Il problema di abuso di proprietà pubblica è
senz'altro reale; non è però granché diverso da quello di
proprietà privata. Molti esempi mostrano che i dirigenti di imprese
private possono avere un comportamento da “percettori di rendita”
altrettanto chiaro che se l'impresa fosse nazionalizzata. Se
guardiamo alla moltiplicazione avvenuta in Francia di indagini
giudiziarie relative a reati come l'abuso di bene sociale o la
corruzione possiamo verificare che le imprese private vi sono
generosamente presenti. La questione è prima di tutto quella
della collusione. Quanto le élite economiche e politiche si
mescolano senza controllo pubblico (parlamentare o indiretto
attraverso i tribunali), le occasioni di acquisizione di rendite si
moltiplicano. D'altra parte è indiscutibile che uno Stato debole con
un'amministrazione disorganizzata è sprovvisto dei mezzi per farsi
rispettare.
Sarebbe quindi pericoloso ritenere che in questo caso la
privatizzazione potrebbe costituire la panacea. Essa non è una
soluzione preferibile solo se è dimostrabile che il processo di
realizzazione di istituzioni che consentano un controllo reale sulle
imprese private si compie più velocemente del processo di
restaurazione dello Stato. Queste istituzioni – si tratti di quelle
che garantiscono l'uguaglianza rispetto alla concorrenza o
all'accesso alle risorse finanziarie a alle reti di
commercializzazione, o quelle che consentono di risolvere le
controversie secondo la legge e non il caso – implicano comunque la
restaurazione dello Stato. Il mercato non produce istituzioni non
prima di essere organizzato lui stesso, vale a dire di aver
beneficiato di un quadro giuridico e istituzionale che solo lo Stato
può fornire. Storicamente, sono gli Stati che hanno consentito lo
sviluppo del mercato, non viceversa.
Possiamo allora sostenere che il comportamento del
“percettore di rendita” è contrastato più efficacemente da
un'identificazione dell'agente con la sua organizzazione, vale a dire
attraverso la reintroduzione di una prevedibilità di lungo termine
delle ripercussioni del suo comportamento presente sulla sua
situazione futura. È senz'altro possibile che in un paese in cui lo
Stato è generalmente considerato debole e sottomesso all'arbitrio la
privatizzazione costituisca un elemento per creare questa
identificazione; il caso è tuttavia molto diverso in altri paesi, in
particolare quelli in cui le nozioni di competenze tecniche e
professionali sono molto valorizzate nell'amministrazione.

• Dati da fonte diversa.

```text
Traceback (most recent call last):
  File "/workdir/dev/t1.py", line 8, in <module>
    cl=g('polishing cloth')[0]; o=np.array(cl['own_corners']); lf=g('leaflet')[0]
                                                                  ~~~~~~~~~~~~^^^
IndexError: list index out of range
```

Questo suggerisce allora un altro argomento a favore
della privatizzazione: se lo Stato non è democratico e se
l'amministrazione pubblica può essere catturata da interessi
particolari, allora possiamo attenderci uno sviluppo di situazioni
inefficienti [17]. I sistemi dittatoriali sono spesso accompagnati da
una forte corruzione, proprio in ragione di una mancanza di controlli
sugli agenti pubblici.
D'altro canto, le imprese che restano sotto controllo
pubblico devono essere sottoposte a regole di gestione chiare e
verificabili. Uno statuto dell'impresa pubblica (come esiste in
Francia o in Italia) è indispensabile. La creazione di corti dei
conti regionali indipendenti, incaricate di indagare sulle pratiche
finanziarie dei funzionari e degli amministratori, è una necessità,
così come la possibilità giuridica che queste corti possano
trasmettere le eventuali contestazioni alla giustizia.
D/ Gli effetti perversi delle privatizzazioni.
Da quanto detto, possiamo concludere che la
privatizzazione non è una panacea e i suoi effetti perversi sono
pesantemente sottovalutati quando non del tutto ignorati.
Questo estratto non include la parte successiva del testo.